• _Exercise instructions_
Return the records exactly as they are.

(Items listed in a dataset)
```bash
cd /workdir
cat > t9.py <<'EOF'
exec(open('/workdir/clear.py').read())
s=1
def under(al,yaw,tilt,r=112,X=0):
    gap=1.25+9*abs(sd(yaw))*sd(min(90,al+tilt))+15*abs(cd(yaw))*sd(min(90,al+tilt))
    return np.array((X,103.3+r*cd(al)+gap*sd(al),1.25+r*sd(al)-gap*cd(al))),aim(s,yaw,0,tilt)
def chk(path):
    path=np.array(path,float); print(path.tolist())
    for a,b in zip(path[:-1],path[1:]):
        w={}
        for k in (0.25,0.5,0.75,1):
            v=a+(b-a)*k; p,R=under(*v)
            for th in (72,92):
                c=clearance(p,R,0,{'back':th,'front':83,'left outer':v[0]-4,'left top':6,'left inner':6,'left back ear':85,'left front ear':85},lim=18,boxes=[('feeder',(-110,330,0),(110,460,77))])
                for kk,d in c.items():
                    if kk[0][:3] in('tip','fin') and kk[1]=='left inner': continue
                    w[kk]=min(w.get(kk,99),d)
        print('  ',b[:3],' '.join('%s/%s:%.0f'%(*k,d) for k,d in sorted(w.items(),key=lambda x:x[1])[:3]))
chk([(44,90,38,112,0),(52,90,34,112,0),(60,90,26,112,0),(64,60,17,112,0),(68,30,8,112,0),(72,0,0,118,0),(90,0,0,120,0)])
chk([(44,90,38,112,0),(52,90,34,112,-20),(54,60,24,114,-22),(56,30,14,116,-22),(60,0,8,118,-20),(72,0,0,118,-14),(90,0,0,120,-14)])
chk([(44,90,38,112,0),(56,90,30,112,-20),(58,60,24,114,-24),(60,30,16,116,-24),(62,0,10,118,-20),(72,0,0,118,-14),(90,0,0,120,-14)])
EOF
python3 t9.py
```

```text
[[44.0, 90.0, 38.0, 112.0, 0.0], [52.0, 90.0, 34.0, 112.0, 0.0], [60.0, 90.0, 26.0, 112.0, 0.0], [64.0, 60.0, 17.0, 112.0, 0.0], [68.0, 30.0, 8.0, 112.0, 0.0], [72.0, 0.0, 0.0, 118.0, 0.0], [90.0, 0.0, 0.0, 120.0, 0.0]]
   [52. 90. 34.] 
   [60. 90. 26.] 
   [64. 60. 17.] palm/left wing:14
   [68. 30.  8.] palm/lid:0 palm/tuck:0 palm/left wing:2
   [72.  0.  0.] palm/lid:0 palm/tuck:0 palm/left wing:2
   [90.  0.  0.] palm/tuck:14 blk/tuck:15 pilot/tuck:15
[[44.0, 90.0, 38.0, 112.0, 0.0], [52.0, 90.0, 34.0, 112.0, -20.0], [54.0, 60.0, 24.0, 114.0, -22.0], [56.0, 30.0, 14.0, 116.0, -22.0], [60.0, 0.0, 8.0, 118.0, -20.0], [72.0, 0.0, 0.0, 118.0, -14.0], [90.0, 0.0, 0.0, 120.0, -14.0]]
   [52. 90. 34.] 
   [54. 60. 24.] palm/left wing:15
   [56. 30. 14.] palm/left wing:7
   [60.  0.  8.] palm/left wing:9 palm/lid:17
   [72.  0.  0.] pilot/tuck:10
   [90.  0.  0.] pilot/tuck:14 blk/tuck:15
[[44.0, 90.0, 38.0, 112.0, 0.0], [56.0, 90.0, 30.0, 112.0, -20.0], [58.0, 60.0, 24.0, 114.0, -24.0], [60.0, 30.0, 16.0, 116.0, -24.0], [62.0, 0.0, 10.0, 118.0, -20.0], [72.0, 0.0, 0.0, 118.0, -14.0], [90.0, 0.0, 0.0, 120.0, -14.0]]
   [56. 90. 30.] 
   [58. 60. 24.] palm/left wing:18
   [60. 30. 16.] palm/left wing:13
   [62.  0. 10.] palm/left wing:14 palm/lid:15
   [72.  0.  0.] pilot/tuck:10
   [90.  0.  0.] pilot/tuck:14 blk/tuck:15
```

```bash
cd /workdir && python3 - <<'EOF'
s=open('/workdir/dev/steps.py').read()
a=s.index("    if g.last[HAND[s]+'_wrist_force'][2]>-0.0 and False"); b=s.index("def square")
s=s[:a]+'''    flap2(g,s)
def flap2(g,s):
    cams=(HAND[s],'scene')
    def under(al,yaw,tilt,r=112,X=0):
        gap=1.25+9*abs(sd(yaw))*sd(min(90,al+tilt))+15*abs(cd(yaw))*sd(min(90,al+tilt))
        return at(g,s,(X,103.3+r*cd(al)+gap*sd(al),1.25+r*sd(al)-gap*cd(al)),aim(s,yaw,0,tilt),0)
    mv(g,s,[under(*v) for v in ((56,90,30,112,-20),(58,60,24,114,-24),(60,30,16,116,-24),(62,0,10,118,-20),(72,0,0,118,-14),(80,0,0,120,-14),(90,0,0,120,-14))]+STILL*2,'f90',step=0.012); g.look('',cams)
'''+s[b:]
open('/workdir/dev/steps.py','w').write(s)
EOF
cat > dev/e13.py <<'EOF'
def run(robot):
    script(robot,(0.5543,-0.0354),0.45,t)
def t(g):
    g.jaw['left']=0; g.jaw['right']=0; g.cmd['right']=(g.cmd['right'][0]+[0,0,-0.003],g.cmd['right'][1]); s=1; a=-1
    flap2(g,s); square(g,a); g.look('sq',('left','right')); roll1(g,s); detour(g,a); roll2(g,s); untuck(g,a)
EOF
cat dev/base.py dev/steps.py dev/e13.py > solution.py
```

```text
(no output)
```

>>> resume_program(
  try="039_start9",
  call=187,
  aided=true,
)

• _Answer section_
```bash
cd /workdir
cat > t9.py <<'EOF'
exec(open('/workdir/clear.py').read())
s=1
def under(al,yaw,tilt,r=112,X=0):
    gap=1.25+9*abs(sd(yaw))*sd(min(90,al+tilt))+15*abs(cd(yaw))*sd(min(90,al+tilt))
    return np.array((X,103.3+r*cd(al)+gap*sd(al),1.25+r*sd(al)-gap*cd(al))),aim(s,yaw,0,tilt)
def chk(path):
    path=np.array(path,float); print(path.tolist())
    for a,b in zip(path[:-1],path[1:]):
        w={}
        for k in (0.25,0.5,0.75,1):
            v=a+(b-a)*k; p,R=under(*v)
            for th in (72,92):
                c=clearance(p,R,0,{'back':th,'front':83,'left outer':v[0]-4,'left top':6,'left inner':6,'left back ear':85,'left front ear':85},lim=18,boxes=[('feeder',(-110,330,0),(110,460,77))])
                for kk,d in c.items():
                    if kk[0][:3] in('tip','fin') and kk[1]=='left inner': continue
                    w[kk]=min(w.get(kk,99),d)
        print('  ',b[:3],' '.join('%s/%s:%.0f'%(*k,d) for k,d in sorted(w.items(),key=lambda x:x[1])[:3]))
chk([(44,90,38,112,0),(52,90,34,112,0),(60,90,26,112,0),(64,60,17,112,0),(68,30,8,112,0),(72,0,0,118,0),(90,0,0,120,0)])
chk([(44,90,38,112,0),(52,90,34,112,-20),(54,60,24,114,-22),(56,30,14,116,-22),(60,0,8,118,-20),(72,0,0,118,-14),(90,0,0,120,-14)])
chk([(44,90,38,112,0),(56,90,30,112,-20),(58,60,24,114,-24),(60,30,16,116,-24),(62,0,10,118,-20),(72,0,0,118,-14),(90,0,0,120,-14)])
EOF
python3 t9.py
```

```text
[[44.0, 90.0, 38.0, 112.0, 0.0], [52.0, 90.0, 34.0, 112.0, 0.0], [60.0, 90.0, 26.0, 112.0, 0.0], [64.0, 60.0, 17.0, 112.0, 0.0], [68.0, 30.0, 8.0, 112.0, 0.0], [72.0, 0.0, 0.0, 118.0, 0.0], [90.0, 0.0, 0.0, 120.0, 0.0]]
   [52. 90. 34.] 
   [60. 90. 26.] 
   [64. 60. 17.] palm/left wing:14
   [68. 30.  8.] palm/lid:0 palm/tuck:0 palm/left wing:2
   [72.  0.  0.] palm/lid:0 palm/tuck:0 palm/left wing:2
   [90.  0.  0.] palm/tuck:14 blk/tuck:15 pilot/tuck:15
[[44.0, 90.0, 38.0, 112.0, 0.0], [52.0, 90.0, 34.0, 112.0, -20.0], [54.0, 60.0, 24.0, 114.0, -22.0], [56.0, 30.0, 14.0, 116.0, -22.0], [60.0, 0.0, 8.0, 118.0, -20.0], [72.0, 0.0, 0.0, 118.0, -14.0], [90.0, 0.0, 0.0, 120.0, -14.0]]
   [52. 90. 34.] 
   [54. 60. 24.] palm/left wing:15
   [56. 30. 14.] palm/left wing:7
   [60.  0.  8.] palm/left wing:9 palm/lid:17
   [72.  0.  0.] pilot/tuck:10
   [90.  0.  0.] pilot/tuck:14 blk/tuck:15
[[44.0, 90.0, 38.0, 112.0, 0.0], [56.0, 90.0, 30.0, 112.0, -20.0], [58.0, 60.0, 24.0, 114.0, -24.0], [60.0, 30.0, 16.0, 116.0, -24.0], [62.0, 0.0, 10.0, 118.0, -20.0], [72.0, 0.0, 0.0, 118.0, -14.0], [90.0, 0.0, 0.0, 120.0, -14.0]]
   [56. 90. 30.] 
   [58. 60. 24.] palm/left wing:18
   [60. 30. 16.] palm/left wing:13
   [62.  0. 10.] palm/left wing:14 palm/lid:15
   [72.  0.  0.] pilot/tuck:10
   [90.  0.  0.] pilot/tuck:14 blk/tuck:15
```

```bash
cd /workdir && python3 - <<'EOF'
s=open('/workdir/dev/steps.py').read()
a=s.index("    if g.last[HAND[s]+'_wrist_force'][2]>-0.0 and False"); b=s.index("def square")
s=s[:a]+'''    flap2(g,s)
def flap2(g,s):
    cams=(HAND[s],'scene')
    def under(al,yaw,tilt,r=112,X=0):
        gap=1.25+9*abs(sd(yaw))*sd(min(90,al+tilt))+15*abs(cd(yaw))*sd(min(90,al+tilt))
        return at(g,s,(X,103.3+r*cd(al)+gap*sd(al),1.25+r*sd(al)-gap*cd(al)),aim(s,yaw,0,tilt),0)
    mv(g,s,[under(*v) for v in ((56,90,30,112,-20),(58,60,24,114,-24),(60,30,16,116,-24),(62,0,10,118,-20),(72,0,0,118,-14),(80,0,0,120,-14),(90,0,0,120,-14))]+STILL*2,'f90',step=0.012); g.look('',cams)
'''+s[b:]
open('/workdir/dev/steps.py','w').write(s)
EOF
cat > dev/e13.py <<'EOF'
def run(robot):
    script(robot,(0.5543,-0.0354),0.45,t)
def t(g):
    g.jaw['left']=0; g.jaw['right']=0; g.cmd['right']=(g.cmd['right'][0]+[0,0,-0.003],g.cmd['right'][1]); s=1; a=-1
    flap2(g,s); square(g,a); g.look('sq',('left','right')); roll1(g,s); detour(g,a); roll2(g,s); untuck(g,a)
EOF
cat dev/base.py dev/steps.py dev/e13.py > solution.py
```

```text
(no output)
```

>>> resume_program(
  try="039_start9",
  call=187,
  aided=true,
)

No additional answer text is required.